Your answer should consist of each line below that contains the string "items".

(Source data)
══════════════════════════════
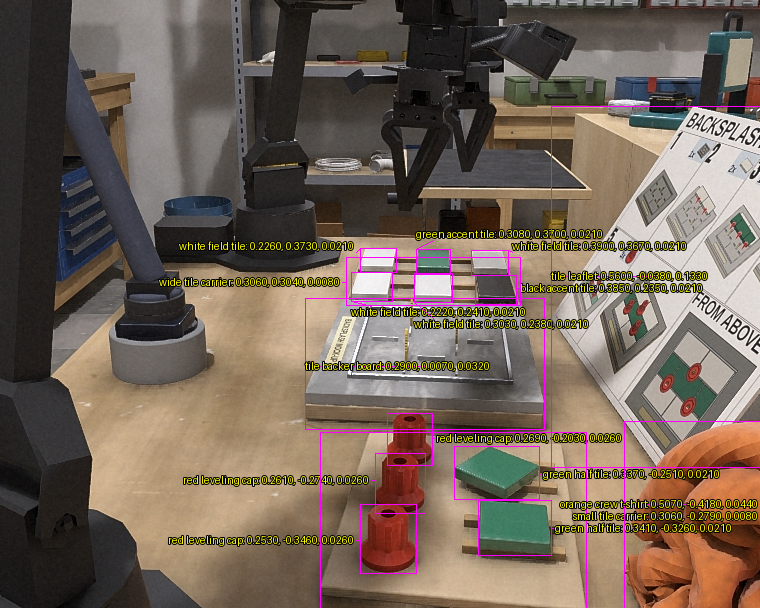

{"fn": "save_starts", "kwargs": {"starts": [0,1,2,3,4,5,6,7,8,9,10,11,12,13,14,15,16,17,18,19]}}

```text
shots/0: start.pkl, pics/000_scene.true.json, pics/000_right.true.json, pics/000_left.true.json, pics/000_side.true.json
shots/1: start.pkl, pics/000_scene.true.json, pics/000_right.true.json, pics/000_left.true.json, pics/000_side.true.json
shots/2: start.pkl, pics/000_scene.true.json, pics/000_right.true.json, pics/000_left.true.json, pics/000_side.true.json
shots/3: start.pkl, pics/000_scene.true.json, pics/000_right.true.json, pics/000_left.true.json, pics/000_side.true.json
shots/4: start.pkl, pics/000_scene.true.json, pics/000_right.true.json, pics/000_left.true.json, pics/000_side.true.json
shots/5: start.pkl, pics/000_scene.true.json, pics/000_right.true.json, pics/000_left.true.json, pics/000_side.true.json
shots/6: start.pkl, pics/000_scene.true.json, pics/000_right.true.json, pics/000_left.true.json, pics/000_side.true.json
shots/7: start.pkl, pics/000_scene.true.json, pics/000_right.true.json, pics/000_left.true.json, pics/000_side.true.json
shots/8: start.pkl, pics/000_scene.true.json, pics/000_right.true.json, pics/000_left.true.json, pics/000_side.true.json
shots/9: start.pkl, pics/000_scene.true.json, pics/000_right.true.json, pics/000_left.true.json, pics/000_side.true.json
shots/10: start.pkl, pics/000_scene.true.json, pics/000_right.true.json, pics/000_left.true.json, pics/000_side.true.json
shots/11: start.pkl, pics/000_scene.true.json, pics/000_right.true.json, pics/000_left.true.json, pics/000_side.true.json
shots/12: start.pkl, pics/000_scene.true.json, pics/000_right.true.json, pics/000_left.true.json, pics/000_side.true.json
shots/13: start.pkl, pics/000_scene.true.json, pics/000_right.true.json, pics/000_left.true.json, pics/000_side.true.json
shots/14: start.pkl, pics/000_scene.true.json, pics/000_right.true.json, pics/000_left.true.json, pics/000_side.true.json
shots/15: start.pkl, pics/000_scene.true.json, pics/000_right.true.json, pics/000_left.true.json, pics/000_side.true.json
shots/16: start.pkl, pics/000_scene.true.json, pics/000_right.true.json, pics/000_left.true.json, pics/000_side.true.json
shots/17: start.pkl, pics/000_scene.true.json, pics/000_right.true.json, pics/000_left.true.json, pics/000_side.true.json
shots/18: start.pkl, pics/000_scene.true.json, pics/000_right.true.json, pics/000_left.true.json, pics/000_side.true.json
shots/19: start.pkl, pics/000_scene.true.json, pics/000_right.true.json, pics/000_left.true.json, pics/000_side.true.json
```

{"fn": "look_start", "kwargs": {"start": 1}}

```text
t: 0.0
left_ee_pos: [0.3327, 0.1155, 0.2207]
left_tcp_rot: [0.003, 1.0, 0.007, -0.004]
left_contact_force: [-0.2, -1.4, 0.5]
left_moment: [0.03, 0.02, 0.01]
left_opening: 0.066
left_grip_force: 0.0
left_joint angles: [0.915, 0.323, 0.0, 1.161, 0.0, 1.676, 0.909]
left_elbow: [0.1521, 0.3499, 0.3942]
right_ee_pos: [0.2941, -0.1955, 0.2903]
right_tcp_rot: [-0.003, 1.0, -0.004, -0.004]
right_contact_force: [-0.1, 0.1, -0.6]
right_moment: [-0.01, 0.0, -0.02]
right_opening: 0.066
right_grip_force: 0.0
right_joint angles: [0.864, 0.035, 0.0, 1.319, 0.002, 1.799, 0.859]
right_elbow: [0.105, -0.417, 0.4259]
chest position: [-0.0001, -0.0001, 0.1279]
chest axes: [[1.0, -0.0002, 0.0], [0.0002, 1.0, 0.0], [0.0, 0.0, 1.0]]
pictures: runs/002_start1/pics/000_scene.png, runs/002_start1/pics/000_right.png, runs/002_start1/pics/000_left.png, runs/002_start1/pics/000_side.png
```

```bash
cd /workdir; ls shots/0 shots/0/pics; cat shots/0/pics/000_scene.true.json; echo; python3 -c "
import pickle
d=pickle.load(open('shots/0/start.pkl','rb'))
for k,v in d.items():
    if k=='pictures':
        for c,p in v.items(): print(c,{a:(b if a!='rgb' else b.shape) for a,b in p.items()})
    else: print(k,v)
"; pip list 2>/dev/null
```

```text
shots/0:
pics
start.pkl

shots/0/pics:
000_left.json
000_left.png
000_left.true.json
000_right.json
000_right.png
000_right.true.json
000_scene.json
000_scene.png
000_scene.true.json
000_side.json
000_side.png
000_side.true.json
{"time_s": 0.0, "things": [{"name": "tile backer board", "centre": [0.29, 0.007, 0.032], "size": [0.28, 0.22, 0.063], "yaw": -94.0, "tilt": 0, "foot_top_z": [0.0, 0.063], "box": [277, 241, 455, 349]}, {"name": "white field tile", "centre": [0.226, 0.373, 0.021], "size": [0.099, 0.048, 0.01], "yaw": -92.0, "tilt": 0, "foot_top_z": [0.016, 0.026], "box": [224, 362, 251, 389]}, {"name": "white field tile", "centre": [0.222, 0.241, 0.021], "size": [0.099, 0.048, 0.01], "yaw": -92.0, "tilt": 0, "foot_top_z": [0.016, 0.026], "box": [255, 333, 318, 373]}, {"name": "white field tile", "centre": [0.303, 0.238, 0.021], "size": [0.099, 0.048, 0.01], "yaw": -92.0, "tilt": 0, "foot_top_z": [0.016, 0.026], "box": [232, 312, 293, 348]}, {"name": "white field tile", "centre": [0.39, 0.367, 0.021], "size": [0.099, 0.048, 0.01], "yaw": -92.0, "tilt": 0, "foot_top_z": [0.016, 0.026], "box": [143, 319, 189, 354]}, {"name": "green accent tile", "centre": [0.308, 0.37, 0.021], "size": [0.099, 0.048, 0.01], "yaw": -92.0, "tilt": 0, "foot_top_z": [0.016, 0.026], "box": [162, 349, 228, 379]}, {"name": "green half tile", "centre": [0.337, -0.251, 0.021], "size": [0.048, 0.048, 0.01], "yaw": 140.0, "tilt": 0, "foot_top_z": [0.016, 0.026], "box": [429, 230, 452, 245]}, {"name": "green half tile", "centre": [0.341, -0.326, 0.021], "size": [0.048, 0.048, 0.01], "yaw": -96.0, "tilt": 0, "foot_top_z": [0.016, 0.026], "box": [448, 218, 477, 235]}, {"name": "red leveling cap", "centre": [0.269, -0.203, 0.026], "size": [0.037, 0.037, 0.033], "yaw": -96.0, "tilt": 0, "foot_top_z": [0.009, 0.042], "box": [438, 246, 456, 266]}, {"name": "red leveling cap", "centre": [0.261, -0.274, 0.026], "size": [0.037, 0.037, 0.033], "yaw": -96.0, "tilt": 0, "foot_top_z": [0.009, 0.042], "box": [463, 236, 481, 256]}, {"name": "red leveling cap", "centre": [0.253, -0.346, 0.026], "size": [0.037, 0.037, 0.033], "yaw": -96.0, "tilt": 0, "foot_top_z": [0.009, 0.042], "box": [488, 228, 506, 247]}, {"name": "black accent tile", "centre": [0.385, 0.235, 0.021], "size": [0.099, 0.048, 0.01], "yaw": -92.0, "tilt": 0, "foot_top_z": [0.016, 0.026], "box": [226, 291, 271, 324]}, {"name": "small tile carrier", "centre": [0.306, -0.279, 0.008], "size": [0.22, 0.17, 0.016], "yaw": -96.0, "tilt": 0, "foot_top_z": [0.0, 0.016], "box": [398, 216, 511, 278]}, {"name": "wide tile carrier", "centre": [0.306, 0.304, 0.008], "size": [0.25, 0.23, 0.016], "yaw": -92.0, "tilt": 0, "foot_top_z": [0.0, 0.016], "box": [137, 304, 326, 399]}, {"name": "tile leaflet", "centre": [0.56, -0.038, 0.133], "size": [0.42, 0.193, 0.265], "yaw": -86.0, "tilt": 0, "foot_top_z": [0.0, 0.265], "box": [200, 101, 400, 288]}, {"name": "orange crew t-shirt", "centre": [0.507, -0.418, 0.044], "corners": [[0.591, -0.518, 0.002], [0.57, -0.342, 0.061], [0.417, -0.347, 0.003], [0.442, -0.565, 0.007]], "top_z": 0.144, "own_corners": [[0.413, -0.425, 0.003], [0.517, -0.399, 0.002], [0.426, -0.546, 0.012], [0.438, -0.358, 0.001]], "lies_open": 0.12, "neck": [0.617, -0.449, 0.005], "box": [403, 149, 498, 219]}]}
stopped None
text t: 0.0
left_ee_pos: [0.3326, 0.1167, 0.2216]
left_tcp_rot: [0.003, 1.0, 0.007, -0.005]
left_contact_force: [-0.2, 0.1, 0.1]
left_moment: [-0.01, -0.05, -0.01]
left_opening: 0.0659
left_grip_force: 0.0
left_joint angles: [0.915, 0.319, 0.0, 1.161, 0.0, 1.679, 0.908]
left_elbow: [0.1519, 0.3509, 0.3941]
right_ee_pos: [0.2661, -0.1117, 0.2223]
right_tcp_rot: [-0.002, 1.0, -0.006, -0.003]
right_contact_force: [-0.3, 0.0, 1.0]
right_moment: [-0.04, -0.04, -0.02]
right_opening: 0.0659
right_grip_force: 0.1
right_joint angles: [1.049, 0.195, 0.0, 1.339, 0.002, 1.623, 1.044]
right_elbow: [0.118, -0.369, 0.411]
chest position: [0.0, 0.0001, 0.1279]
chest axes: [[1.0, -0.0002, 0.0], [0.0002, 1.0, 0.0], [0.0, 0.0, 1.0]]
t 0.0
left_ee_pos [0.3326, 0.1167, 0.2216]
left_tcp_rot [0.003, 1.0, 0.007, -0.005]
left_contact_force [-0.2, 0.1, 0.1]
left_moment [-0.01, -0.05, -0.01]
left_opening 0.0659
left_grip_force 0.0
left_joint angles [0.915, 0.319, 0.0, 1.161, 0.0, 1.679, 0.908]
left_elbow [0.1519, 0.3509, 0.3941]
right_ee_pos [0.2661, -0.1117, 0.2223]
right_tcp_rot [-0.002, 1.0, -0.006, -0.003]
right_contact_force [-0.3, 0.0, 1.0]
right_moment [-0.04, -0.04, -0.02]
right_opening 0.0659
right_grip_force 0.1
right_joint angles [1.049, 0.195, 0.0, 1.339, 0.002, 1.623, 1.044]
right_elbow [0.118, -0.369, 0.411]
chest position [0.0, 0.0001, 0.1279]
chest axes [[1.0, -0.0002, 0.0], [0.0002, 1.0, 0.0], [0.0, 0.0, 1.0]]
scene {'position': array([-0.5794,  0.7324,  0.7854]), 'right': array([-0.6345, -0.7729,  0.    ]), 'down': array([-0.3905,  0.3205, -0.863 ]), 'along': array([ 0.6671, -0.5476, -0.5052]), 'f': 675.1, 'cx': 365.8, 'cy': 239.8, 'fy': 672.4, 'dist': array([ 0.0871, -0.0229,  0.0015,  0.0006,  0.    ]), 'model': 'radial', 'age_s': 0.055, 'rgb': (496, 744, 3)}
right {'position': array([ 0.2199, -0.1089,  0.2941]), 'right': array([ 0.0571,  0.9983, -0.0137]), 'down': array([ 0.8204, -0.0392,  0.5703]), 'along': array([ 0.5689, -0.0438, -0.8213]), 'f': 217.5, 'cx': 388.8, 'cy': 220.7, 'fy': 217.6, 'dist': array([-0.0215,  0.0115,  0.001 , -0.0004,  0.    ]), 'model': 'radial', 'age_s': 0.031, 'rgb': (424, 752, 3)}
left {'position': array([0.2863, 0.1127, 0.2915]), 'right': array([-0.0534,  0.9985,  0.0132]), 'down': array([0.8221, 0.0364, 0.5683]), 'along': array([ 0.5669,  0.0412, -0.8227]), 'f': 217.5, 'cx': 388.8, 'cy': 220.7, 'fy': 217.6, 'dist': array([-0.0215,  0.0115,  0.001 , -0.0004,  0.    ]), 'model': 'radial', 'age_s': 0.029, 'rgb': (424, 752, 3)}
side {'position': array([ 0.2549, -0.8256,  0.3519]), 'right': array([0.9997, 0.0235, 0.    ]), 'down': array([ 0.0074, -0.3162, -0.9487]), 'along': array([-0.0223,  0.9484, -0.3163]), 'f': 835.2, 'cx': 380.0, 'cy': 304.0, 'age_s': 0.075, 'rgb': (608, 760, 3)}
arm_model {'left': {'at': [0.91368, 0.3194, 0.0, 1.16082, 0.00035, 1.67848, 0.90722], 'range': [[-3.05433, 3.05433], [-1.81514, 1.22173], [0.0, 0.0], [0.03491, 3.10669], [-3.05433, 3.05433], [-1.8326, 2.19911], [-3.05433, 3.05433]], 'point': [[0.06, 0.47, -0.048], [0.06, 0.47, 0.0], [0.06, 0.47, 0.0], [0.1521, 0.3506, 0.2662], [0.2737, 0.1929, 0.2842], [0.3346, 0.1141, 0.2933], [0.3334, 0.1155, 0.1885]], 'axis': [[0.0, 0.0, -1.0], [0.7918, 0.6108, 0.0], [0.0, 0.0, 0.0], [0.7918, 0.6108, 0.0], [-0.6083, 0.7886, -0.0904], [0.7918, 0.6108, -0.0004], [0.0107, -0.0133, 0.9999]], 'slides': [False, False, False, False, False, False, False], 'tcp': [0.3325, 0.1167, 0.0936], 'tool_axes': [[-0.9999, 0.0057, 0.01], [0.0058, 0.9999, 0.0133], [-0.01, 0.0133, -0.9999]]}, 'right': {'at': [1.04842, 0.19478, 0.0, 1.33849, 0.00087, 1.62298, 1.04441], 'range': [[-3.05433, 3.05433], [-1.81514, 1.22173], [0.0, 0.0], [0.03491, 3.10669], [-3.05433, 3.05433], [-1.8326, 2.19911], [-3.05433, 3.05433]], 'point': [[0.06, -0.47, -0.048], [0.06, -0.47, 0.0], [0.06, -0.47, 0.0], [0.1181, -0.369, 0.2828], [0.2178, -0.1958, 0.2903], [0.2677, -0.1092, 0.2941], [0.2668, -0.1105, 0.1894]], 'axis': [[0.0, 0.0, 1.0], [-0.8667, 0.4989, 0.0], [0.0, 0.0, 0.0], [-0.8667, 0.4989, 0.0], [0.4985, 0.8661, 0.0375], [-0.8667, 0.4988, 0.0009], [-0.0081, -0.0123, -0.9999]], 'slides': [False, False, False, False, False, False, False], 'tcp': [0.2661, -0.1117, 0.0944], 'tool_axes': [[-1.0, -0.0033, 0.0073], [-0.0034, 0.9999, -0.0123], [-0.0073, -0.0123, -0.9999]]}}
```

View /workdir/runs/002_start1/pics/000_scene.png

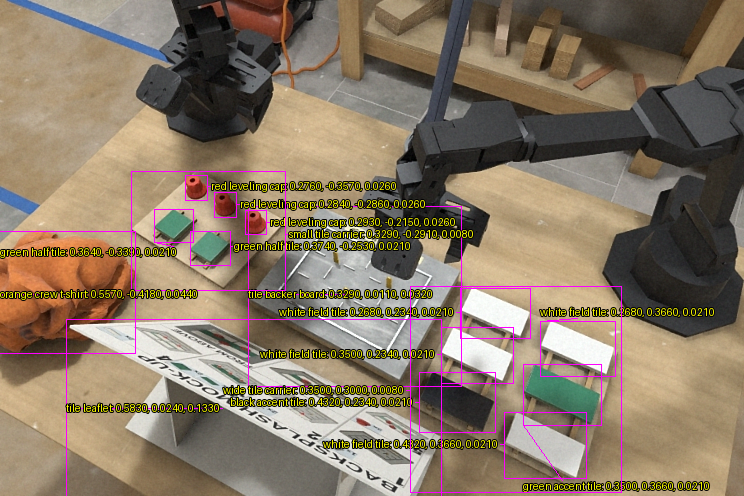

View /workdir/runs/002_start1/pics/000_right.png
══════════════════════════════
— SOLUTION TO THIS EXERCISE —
for k,v in d.items():
        for c,p in v.items(): print(c,{a:(b if a!='rgb' else b.shape) for a,b in p.items()})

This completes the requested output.